Grund für den Antrag ist offenbar der Clinch mit dem Investor Walsin Lihwa aus Taiwan. Der Konzern hatte den Bau des Werks in Zwenkau mit 40 Millionen Euro finanziert - und hält seither über seine Tochter Ally Energy 49 Prozent an der Solarion AG. Zuletzt war es zwischen den beiden Partnern aber zum Streit gekommen: Im November berichteten taiwanesische Medien, Solarion sei gegen Walsin Lihwa vor Gericht gezogen. Es gehe dabei um einen Lizenzvertrag aus dem Jahr 2010: Die Taiwanesen sahen sich dadurch berechtigt, die von Solarion entwickelte Technik zur Herstellung biegsamer Solarmodule zu nutzen und selbst solche Module herzustellen. Das, so hieß es in Taiwan, wollten die Zwenkauer verhindern, den Vertrag kündigen und Schadenersatz verlangen.

Im Februar versuchte Solarion dann, die Taiwanesen per Beschluss der eigenen Hauptversammlung aus dem Unternehmen zu werfen. Beim Aktionärstreffen am 12. Februar in Leipzig stand die "Zwangsentziehung des Anteils aus wichtigem Grund" auf der Tagesordnung, wie aus der Einladung im Bundesanzeiger hervorging. Die Aktien sollten eingezogen und das Grundkapital entsprechend gesenkt werden. Geklappt hat das aber offenbar nicht. Stattdessen wurde sogar eine Kapitalerhöhung beschlossen, wie das Unternehmen wenige Tage später im Bundesanzeiger meldete.

Solarion selbst wollte sich gestern zu all dem nicht äußern. Der Sprecher ließ auch offen, ob im Rahmen der Sanierung Änderungen der Eigentümerstruktur geplant sind. Unter dem Schutzschirmverfahren ist das auch gegen den Willen der bisherigen Anteilseigner möglich.

Firmenchef Karsten Otte sagte, man habe sich ganz bewusst entschieden, von dem erst vor einem Jahr eingeführten Schutzschirmverfahren Gebrauch zu machen, "um die Solarion AG im Rahmen der Eigenverwaltung für die Zukunft neu aufzustellen und den Weg der Sanierung rasch und konsequent umzusetzen." Anders als bei einer Regel-Insolvenz hat Otte, der auch selbst am Unternehmen beteiligt ist, weiter das Sagen und bekommt keinen Insolvenzverwalter vorgesetzt.

Dasselbe Verfahren hatte 2012 bereits Solarwatt aus Dresden genutzt.
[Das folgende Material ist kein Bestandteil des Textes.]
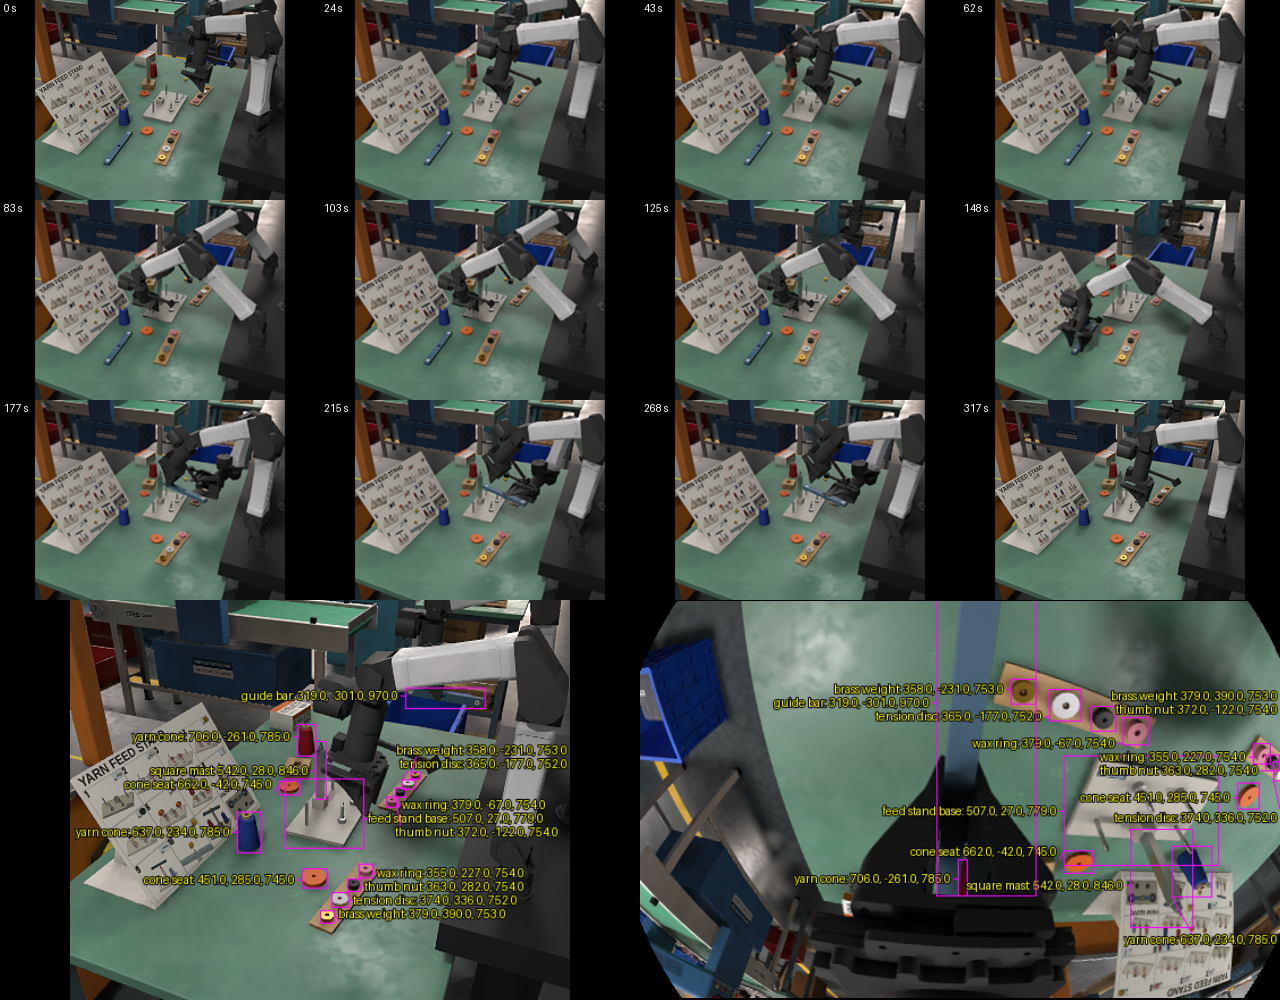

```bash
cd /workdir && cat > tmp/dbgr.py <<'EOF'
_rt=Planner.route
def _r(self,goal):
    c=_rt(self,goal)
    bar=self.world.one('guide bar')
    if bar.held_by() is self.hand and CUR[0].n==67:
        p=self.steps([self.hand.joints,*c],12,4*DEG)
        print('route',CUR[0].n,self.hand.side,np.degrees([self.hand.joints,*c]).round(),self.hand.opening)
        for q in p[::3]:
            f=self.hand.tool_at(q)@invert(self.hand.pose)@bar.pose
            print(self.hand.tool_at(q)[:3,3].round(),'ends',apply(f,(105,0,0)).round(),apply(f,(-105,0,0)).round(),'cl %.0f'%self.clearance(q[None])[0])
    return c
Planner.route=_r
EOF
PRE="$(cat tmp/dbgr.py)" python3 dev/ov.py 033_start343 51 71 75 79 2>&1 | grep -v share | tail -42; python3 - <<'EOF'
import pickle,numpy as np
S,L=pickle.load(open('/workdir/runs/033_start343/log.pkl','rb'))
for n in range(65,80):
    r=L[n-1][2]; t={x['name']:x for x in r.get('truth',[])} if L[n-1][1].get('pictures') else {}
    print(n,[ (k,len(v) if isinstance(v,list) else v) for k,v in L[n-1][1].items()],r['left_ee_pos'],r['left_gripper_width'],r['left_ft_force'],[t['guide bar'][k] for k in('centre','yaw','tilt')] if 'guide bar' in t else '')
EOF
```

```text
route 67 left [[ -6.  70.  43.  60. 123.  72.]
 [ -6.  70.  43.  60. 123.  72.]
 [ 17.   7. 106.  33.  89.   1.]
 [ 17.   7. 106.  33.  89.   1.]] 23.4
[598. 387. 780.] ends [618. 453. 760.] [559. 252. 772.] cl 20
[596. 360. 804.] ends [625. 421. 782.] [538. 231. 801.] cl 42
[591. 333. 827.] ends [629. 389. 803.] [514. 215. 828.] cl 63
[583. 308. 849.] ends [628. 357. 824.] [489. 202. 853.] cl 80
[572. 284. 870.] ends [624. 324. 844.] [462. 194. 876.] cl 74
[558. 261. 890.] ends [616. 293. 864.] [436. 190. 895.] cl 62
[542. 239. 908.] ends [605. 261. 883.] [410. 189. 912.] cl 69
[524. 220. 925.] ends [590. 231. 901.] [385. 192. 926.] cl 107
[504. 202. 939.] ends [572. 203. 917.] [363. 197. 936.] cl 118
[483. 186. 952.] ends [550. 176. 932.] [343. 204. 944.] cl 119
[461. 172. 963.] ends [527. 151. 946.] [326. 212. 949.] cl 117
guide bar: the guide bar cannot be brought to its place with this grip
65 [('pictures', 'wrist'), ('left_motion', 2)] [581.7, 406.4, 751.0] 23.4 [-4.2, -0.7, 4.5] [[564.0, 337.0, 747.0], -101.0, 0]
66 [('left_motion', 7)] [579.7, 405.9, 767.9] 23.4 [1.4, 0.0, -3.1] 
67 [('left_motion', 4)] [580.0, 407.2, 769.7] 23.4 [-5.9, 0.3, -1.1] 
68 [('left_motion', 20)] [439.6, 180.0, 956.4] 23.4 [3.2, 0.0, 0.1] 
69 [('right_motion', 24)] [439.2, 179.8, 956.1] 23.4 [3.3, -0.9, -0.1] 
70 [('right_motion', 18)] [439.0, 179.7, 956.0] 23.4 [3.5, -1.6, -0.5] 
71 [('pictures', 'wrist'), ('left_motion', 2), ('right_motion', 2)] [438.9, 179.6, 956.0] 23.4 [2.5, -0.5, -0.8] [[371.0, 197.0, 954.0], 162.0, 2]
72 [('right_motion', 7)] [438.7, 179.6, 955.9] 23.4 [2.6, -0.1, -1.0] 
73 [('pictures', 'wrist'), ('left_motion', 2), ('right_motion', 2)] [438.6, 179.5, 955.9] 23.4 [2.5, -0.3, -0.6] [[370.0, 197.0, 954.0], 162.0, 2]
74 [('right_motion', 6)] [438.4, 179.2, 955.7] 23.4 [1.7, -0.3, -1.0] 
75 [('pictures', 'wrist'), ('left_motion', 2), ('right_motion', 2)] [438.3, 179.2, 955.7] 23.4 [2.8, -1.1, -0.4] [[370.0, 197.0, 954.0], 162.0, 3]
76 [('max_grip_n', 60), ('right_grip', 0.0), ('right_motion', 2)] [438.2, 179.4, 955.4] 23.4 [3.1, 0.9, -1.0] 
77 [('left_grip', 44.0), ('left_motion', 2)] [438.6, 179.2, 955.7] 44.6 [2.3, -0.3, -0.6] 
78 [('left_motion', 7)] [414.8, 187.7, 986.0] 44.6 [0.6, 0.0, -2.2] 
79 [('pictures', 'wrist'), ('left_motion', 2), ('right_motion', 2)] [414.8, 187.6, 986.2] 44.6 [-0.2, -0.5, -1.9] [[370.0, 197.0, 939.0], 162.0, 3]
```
Auch dort gab es Probleme in der Eignerstruktur: BMW-Erbe Stefan Quandt wollte die Mehrheit übernehmen. Als die anderen Aktionäre das ablehnten, flüchtete Solarwatt unter den Schutzschirm - und Quandt übernahm Solarwatt komplett.

Solarion war im Jahr 2000 als Ausgründung aus dem Leipziger Leibnitz-Institut für Oberflächenmodifizierung entstanden und hat das Verfahren, biegsame Solarzellen herzustellen, zur Marktreife entwickelt. 2002 ging in Leipzig-Liebertwolkwitz die erste Pilotanlage für die Produktion in Betrieb, 2012 folgte dann - dank der Hilfe aus Taiwan - der Start der Serienproduktion in Zwenkau. Noch sei man dabei, die Produktion hochzufahren, sagte Sprecher Nitzsche. "Wir machen ja ein völlig neues Produkt und müssen die Märkte erst erschließen. Wir haben aber schon eine große Nachfrage."

Am Geschäftskonzept wollen man daher auch in der jetzt gestarteten Neustrukturierung nichts ändern, versicherte Nitzsche. Mit den Produkten sehe man sich bestens aufgestellt, um langfristig erfolgreich zu sein. Ein Gesundschrumpfen sei definitiv nicht geplant. Im Gegenteil: "Wir wollen und müssen wachsen und werden auch zukünftig expandieren."